Coarse-grained Mori-Zwanzig dynamics in a time-non-local stationary-action framework

Abstract: Coarse-grained (CG) models are simplified representations of soft matter systems that are commonly employed to overcome size and time limitations in computational studies. Many approaches have been developed to construct and parametrise such effective models for a variety of systems of natural as well as artificial origin. However, while extremely accurate in reproducing the stationary and equilibrium observables obtained with more detailed representations, CG models generally fail to preserve the original time scales of the reference system, and hence its dynamical properties. In order to improve our understanding of the impact of coarse-graining on the model system dynamics, we here formulate the Mori-Zwanzig generalised Langevin equations (GLEs) of motion of a CG model in terms of a time non-local stationary-action principle.

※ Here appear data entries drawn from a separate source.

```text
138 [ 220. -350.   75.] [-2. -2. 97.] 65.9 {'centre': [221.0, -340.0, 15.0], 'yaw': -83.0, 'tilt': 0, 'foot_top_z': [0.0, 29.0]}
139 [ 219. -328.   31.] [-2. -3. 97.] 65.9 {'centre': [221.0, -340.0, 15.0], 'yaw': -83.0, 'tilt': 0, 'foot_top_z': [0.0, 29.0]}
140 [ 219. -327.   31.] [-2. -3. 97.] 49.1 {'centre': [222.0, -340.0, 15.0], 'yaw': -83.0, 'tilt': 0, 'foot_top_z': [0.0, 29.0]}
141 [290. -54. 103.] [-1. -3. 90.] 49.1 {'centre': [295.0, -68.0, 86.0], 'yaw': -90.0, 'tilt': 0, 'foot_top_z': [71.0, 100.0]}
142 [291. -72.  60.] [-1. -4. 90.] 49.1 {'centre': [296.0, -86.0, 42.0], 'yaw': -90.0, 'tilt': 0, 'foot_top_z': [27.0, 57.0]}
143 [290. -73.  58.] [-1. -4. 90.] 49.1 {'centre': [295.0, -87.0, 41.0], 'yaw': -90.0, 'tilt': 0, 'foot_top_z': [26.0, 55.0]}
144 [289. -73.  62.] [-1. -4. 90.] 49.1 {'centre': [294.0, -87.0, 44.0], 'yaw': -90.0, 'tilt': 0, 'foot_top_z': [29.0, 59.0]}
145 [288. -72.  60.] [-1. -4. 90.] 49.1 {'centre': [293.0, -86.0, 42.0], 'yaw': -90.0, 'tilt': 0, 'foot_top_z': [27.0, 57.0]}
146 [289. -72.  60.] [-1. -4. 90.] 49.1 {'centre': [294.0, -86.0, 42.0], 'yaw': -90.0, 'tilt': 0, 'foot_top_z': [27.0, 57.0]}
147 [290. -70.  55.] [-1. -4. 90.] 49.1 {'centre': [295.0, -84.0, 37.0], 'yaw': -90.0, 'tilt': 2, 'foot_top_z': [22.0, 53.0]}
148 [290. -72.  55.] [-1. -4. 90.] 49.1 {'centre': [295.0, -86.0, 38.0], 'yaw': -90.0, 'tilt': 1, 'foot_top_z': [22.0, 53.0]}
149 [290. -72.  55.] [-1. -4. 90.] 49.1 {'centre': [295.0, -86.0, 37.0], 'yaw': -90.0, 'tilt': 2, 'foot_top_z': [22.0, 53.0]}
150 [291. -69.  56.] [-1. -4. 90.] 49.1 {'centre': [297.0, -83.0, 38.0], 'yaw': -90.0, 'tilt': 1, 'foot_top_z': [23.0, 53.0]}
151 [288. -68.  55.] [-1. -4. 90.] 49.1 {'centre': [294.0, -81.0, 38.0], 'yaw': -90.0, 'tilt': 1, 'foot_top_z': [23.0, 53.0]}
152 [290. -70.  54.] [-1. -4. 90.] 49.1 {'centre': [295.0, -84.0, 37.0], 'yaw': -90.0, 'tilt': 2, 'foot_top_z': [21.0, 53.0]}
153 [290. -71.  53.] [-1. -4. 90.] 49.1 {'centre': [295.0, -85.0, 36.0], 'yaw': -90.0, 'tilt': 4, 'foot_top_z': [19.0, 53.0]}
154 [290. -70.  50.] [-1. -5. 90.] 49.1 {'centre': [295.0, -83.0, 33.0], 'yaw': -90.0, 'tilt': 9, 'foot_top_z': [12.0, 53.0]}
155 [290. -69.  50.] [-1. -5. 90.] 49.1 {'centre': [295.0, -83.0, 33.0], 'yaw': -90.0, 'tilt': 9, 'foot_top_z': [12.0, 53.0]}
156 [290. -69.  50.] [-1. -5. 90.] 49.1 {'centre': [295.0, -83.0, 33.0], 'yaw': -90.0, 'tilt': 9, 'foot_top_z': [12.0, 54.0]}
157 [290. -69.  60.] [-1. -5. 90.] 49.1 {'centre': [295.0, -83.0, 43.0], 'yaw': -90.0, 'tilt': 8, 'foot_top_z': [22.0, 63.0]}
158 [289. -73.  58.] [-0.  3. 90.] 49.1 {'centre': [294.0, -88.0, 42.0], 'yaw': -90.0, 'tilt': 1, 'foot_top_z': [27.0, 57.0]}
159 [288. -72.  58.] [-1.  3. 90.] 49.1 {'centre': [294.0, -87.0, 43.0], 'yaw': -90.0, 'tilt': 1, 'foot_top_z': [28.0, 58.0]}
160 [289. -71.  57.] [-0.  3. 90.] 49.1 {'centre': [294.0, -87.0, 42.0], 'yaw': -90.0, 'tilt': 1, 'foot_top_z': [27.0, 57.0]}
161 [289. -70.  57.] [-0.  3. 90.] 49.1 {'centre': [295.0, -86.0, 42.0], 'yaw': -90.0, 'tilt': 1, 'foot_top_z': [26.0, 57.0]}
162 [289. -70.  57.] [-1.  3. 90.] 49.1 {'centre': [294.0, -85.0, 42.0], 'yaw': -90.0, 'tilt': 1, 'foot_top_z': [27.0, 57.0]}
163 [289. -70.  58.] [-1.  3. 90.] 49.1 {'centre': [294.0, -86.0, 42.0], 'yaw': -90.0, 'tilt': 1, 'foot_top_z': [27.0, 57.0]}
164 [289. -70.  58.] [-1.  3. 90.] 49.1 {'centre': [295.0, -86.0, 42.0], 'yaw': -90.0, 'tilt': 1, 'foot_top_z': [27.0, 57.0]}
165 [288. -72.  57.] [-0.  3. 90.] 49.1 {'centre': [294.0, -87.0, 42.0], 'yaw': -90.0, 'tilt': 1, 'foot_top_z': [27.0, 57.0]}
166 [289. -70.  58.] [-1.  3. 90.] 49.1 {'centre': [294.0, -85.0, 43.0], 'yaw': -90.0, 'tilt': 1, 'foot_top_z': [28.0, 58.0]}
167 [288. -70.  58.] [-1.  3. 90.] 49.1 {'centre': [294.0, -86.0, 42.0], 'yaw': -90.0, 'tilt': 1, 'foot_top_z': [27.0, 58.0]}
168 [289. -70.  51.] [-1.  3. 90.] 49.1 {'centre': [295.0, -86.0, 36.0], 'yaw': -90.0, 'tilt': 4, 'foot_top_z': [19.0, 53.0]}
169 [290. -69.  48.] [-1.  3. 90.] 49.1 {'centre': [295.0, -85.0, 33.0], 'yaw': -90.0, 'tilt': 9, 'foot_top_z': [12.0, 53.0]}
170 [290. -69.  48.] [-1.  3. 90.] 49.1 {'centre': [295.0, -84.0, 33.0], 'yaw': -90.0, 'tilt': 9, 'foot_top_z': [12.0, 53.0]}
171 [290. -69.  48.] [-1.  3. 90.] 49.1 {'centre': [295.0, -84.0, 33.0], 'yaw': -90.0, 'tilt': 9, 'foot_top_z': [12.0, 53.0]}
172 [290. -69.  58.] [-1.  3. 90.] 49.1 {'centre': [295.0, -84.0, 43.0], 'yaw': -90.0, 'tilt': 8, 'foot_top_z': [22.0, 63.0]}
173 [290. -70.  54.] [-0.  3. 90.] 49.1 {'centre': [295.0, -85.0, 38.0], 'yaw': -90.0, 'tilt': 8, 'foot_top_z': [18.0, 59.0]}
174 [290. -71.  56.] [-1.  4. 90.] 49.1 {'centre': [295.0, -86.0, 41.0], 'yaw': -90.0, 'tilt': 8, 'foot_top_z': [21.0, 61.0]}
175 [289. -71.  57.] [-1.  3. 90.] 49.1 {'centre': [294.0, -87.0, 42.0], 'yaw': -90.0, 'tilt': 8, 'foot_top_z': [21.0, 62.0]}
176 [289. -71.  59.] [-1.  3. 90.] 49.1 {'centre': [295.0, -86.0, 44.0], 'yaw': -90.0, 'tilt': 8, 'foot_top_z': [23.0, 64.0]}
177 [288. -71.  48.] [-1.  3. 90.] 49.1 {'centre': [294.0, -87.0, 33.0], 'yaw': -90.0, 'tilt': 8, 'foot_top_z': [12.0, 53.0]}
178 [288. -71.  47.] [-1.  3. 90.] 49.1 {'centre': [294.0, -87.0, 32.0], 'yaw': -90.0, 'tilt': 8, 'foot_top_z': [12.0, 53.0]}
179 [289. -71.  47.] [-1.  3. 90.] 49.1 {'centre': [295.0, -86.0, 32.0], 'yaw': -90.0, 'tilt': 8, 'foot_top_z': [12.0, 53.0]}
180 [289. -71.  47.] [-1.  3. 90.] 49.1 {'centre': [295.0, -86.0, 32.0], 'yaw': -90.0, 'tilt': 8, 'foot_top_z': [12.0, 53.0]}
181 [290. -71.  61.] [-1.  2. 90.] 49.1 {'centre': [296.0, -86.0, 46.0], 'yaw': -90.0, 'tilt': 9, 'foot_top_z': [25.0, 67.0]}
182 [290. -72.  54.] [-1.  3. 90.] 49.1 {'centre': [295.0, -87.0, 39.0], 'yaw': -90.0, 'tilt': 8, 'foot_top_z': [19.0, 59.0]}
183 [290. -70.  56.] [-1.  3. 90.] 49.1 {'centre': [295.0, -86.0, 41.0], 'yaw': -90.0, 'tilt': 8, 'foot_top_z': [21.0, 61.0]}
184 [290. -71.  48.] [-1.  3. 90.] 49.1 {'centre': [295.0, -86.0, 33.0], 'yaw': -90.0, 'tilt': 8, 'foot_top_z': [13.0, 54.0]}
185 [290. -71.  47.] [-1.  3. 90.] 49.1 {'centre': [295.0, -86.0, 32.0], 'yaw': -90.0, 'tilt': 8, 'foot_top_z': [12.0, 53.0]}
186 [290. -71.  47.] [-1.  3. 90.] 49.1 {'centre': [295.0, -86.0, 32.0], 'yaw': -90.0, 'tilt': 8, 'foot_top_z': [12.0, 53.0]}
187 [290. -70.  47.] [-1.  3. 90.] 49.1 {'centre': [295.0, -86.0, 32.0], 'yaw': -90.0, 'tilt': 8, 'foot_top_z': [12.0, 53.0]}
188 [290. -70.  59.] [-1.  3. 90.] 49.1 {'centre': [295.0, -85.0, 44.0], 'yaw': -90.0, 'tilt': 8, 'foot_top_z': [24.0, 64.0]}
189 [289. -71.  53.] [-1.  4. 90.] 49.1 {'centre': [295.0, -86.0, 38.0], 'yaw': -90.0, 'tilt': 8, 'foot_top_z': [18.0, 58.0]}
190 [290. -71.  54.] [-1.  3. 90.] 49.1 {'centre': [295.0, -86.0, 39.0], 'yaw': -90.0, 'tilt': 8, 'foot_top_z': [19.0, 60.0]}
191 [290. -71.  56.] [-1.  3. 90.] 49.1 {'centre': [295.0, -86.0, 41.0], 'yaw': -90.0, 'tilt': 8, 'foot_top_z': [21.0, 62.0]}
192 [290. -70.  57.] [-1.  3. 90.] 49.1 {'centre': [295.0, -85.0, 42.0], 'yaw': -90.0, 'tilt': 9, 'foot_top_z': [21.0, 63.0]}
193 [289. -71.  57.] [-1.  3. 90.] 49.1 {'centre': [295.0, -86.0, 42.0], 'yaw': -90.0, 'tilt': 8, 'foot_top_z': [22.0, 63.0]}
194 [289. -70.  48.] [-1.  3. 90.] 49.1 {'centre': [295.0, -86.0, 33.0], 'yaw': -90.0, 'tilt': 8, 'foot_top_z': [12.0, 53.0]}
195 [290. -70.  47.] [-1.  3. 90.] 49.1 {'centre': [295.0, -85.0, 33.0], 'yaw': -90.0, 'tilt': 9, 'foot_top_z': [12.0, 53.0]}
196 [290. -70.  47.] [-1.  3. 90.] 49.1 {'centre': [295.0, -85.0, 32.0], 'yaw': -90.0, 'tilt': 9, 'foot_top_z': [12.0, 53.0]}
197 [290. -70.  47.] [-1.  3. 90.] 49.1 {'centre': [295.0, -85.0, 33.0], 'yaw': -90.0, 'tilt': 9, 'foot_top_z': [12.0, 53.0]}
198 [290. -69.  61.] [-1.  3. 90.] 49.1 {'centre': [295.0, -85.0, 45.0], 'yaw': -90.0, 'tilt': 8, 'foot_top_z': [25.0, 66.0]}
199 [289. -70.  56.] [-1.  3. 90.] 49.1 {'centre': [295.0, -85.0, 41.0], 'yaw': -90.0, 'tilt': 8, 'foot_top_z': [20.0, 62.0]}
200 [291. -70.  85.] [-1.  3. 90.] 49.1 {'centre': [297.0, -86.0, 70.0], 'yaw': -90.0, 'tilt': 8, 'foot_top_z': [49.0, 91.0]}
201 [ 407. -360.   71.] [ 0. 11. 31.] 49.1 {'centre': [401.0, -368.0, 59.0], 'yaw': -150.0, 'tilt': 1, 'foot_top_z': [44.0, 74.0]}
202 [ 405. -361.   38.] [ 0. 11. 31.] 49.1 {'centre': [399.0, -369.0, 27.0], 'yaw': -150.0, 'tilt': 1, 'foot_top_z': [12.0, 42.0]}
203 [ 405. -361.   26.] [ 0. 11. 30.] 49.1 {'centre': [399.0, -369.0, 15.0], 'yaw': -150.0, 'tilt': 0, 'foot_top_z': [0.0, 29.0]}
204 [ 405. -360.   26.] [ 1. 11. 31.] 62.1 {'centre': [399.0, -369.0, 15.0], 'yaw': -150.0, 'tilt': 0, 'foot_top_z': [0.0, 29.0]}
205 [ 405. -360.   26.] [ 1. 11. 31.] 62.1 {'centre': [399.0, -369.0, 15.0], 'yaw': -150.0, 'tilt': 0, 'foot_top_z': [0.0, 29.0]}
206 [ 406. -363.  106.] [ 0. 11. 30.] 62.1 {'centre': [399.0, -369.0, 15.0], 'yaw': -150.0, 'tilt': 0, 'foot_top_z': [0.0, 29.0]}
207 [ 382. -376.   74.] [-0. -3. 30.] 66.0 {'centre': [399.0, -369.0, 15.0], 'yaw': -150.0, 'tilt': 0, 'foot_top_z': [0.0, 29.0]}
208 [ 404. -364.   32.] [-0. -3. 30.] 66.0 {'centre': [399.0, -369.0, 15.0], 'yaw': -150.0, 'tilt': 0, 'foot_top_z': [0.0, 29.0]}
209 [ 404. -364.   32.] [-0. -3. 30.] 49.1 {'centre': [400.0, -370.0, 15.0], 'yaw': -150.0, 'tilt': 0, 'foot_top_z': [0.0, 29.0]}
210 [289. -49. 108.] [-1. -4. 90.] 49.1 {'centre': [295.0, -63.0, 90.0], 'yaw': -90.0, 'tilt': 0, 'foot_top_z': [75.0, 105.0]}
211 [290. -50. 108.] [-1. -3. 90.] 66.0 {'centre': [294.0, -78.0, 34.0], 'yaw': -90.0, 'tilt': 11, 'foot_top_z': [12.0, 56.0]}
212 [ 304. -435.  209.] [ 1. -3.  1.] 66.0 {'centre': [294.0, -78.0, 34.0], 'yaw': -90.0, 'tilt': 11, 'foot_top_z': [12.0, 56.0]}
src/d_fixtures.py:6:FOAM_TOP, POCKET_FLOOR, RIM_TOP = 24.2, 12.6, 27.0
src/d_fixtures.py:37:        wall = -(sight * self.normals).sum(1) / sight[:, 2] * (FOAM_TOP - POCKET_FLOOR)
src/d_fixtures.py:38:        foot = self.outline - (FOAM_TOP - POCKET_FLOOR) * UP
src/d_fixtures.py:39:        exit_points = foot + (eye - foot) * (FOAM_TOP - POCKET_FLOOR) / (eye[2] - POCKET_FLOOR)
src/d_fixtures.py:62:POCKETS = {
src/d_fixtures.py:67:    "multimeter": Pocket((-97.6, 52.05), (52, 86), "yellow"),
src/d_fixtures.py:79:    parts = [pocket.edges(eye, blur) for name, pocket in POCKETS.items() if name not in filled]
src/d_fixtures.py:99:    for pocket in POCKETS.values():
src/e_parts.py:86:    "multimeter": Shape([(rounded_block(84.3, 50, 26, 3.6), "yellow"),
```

The latter is employed in combination with a data-driven optimisation strategy to determine the parameters of the GLE. We apply this approach to a system of water molecules in standard thermodynamical conditions, showing that it can substantially improve the dynamical features of the corresponding CG model.

• The paper presents a novel stationary-action framework that minimizes time non-local action to optimize memory kernels and noise terms in CG models.
• It integrates the Mori-Zwanzig formalism with iterative Boltzmann inversion to ensure dynamic properties like VACF and diffusion closely match all-atom references.
• The practical application to water molecules using the SPC/E model demonstrates significantly improved dynamical fidelity in coarse-grained simulations.

Summary of "Coarse-grained Mori-Zwanzig dynamics in a time-non-local stationary-action framework"

This paper presents a novel approach to address the common issue of loss in dynamical consistency when implementing coarse-grained (CG) models in computational simulations. The focus is on enhancing the ability of CG models to reproduce the time scales and dynamical properties of their corresponding all-atom reference systems. The method is based on a time-non-local stationary-action framework informed by the Mori-Zwanzig (MZ) formalism, leading to the parametrization of generalized Langevin equations (GLEs) for CG systems.

Theoretical Framework and Methodology

The MZ formalism is a cornerstone in understanding the mapping of detailed atomistic models to their coarse-grained counterparts. The CG model inherits a set of generalized Langevin equations which include memory and noise terms, representing the influence of fast atomistic dynamics integrated out during the coarse-graining process. This study proposes using a stationary-action principle, valid across both all-atom and CG representations, as a means to parameterize these terms. The minimization of a time non-local action functional is used to optimize the GLE parameters, particularly the memory kernel and noise, making this approach computationally viable.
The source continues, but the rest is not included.